Both professions have of course, like others, their tradecraft, which most of the time provides sensible guidance over the decisions to be made. But rarely there arise situations for which tradecraft offers no answer - revolutionary situations: a totally new theory that invalidates a longstanding CW and has upsetting social implications, the collapse of a political order such as monarchy. In such circumstances, as Sulloway says, people rely on "gut instinct". Where does this come from? The only psychic recourse may be to revert to the strategies of childhood and adolescence, especially for a group who are neotenous anyway and in that sense exceptionally bound to their past.

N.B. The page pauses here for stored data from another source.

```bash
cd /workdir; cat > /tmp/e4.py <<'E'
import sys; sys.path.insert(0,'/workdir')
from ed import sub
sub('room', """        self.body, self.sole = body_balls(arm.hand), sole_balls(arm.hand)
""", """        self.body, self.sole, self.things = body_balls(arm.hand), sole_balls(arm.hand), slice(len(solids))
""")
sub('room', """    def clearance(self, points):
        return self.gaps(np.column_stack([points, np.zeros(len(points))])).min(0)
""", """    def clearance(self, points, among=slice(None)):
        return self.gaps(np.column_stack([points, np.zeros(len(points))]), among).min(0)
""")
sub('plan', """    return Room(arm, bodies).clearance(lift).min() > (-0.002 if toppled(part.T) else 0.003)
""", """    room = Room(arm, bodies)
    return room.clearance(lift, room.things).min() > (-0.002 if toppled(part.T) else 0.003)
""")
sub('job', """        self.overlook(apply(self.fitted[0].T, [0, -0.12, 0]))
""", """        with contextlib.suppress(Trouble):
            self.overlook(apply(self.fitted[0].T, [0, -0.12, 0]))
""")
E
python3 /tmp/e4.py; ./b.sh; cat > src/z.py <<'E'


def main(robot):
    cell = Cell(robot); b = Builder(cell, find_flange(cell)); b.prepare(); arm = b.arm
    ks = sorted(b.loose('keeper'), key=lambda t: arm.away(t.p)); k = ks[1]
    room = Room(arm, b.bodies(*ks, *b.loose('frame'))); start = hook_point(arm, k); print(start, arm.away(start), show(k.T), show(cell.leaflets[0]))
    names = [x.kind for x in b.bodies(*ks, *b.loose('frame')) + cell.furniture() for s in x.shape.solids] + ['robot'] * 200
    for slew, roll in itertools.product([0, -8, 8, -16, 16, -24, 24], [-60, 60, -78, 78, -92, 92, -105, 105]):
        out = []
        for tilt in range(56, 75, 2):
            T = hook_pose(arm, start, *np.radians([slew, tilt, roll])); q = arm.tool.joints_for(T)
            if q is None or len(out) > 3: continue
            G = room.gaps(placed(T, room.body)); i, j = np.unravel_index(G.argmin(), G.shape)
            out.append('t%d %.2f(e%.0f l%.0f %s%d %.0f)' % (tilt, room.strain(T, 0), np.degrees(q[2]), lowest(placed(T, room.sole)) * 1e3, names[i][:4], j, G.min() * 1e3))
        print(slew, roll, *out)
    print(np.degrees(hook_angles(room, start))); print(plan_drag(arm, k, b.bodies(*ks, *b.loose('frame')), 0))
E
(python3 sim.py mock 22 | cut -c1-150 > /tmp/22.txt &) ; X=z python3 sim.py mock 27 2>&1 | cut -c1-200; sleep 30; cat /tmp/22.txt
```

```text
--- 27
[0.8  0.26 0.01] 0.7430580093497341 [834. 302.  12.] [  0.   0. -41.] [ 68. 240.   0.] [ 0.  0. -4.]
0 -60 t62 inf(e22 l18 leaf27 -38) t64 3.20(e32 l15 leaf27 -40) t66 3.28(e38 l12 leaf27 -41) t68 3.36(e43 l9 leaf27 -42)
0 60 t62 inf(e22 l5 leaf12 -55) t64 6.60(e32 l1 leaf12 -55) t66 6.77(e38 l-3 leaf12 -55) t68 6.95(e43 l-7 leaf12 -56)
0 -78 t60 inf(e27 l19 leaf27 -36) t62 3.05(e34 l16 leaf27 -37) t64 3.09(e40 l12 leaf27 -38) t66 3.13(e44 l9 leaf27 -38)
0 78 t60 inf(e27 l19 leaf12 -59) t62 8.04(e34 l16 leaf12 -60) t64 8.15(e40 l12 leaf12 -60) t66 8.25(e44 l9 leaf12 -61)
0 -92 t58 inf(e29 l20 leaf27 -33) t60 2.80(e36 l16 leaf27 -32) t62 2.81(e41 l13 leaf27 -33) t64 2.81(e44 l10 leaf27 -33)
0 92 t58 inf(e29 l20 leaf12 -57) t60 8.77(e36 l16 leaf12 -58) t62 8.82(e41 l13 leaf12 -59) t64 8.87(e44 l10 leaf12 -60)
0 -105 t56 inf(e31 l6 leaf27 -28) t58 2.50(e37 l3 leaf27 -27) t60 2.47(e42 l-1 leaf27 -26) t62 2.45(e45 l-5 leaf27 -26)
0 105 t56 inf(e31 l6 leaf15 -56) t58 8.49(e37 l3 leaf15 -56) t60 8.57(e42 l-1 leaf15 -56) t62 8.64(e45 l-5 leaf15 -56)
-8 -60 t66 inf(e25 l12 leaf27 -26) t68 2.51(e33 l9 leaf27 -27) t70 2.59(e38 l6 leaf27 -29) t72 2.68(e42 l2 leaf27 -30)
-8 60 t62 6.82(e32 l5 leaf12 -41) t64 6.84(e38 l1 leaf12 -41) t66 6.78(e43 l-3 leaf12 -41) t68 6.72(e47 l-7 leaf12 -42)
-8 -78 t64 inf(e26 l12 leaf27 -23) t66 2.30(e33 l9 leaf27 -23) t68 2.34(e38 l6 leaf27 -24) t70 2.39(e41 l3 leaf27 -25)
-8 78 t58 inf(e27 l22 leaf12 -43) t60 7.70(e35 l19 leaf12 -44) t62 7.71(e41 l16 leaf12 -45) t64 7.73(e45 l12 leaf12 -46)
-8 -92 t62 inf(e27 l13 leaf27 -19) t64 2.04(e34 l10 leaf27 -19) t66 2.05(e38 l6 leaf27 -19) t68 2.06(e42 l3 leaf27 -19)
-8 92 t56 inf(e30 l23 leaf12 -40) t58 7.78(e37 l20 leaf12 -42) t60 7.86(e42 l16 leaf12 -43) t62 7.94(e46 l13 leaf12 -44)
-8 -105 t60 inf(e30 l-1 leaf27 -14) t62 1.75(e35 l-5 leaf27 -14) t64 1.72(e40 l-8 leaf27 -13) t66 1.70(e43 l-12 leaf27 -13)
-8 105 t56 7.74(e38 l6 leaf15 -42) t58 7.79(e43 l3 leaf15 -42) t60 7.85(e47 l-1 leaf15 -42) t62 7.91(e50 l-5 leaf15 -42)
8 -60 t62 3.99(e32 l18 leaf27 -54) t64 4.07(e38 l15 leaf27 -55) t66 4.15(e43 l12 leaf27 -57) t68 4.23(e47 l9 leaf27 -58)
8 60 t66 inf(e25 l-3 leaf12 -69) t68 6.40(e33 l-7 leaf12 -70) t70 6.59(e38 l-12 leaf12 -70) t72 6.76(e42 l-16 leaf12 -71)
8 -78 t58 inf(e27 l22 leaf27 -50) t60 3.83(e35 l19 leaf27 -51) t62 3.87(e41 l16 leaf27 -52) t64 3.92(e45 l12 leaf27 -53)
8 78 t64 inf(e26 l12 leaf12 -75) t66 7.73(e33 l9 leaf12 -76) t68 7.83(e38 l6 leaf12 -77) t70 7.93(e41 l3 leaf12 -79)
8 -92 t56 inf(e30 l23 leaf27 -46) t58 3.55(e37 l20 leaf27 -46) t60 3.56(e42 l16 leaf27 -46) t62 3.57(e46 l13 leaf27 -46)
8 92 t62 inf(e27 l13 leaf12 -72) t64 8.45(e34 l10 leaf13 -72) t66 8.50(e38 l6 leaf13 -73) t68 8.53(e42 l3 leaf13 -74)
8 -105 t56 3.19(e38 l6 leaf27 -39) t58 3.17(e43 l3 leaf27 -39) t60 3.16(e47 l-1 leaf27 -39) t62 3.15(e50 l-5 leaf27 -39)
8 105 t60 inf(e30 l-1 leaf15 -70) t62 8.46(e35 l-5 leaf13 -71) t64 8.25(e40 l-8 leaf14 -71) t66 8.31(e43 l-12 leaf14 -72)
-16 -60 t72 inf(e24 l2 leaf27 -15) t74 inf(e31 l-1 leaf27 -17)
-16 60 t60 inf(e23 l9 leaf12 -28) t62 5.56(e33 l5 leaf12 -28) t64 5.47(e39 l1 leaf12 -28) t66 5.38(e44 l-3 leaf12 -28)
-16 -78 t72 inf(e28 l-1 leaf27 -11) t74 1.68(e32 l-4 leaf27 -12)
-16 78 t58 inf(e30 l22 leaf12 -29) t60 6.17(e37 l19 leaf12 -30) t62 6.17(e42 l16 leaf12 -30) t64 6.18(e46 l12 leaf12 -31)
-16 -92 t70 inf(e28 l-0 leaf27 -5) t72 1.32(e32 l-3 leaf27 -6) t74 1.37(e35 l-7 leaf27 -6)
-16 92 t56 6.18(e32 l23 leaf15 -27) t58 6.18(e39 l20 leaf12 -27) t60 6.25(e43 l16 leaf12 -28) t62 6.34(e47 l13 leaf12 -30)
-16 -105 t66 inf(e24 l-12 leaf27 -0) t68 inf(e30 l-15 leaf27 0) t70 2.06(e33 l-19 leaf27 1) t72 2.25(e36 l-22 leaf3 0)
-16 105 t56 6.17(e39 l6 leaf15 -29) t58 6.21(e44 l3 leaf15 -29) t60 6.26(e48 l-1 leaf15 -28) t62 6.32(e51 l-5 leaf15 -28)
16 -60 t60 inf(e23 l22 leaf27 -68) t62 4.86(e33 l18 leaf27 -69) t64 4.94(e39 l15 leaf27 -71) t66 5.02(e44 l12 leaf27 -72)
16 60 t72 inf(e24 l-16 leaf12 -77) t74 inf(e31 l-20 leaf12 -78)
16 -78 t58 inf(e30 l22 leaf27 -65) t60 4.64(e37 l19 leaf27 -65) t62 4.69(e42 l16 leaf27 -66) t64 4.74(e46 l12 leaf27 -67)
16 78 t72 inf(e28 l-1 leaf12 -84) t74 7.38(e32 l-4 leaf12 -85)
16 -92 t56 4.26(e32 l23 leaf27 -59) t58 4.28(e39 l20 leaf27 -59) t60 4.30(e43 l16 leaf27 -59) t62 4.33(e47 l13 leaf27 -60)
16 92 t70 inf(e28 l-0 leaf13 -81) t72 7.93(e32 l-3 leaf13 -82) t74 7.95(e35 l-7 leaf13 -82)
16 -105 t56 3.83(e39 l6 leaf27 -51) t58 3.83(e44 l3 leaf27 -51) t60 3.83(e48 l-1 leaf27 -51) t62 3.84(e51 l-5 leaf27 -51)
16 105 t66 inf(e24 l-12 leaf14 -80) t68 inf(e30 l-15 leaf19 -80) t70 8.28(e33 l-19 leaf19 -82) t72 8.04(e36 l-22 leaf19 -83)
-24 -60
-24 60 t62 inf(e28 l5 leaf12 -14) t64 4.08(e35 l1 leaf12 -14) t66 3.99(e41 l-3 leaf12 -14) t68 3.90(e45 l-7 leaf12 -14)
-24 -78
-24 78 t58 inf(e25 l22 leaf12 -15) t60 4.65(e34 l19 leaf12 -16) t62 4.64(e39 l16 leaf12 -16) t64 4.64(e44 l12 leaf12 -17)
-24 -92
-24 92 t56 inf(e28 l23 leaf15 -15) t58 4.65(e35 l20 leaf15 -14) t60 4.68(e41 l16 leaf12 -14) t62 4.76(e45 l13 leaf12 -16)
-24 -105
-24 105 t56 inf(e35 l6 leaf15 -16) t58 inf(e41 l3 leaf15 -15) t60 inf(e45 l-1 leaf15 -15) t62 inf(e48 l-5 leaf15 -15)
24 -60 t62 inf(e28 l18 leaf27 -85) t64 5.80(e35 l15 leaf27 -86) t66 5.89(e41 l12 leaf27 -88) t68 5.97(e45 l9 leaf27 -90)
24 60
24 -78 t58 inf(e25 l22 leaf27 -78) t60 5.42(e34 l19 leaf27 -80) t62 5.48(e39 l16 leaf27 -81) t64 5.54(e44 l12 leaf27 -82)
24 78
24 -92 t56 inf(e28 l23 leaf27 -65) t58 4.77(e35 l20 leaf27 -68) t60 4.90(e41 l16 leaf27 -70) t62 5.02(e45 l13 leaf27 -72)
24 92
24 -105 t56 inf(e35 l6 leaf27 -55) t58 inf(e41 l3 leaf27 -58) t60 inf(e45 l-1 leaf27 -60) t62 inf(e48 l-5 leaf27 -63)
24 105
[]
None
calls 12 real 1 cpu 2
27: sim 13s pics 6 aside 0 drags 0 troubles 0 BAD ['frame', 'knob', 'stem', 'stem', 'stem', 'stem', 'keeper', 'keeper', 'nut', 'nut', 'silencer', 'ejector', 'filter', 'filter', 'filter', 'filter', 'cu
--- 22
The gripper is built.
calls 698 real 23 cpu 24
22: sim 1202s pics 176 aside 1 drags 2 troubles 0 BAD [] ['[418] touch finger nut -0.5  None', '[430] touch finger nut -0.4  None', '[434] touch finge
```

This mechanism is a hypothesis and looks testable, though not by me. It predicts that birth order will affect life-histories and adult roles a lot, but only small - though important - subsets of adult decisions within those roles, which seems plausible (see the mixed results reported by the neutrals Somit and Petersen here). It predicts that birth-order will matter for the reception of artistic revolutions like perspective, Impressionism, and Cubism/abstractionism, since artistic creativity is also neotenous. (Dig out Vasari, analyse the exhibitors in the 1863 Salon des Refusés vs, the establishment Salon). It may well be wrong. But you don't have to be much of a Freudian to think that one important dimension of character not captured by personality-trait scales is how far each of us is bound by memory.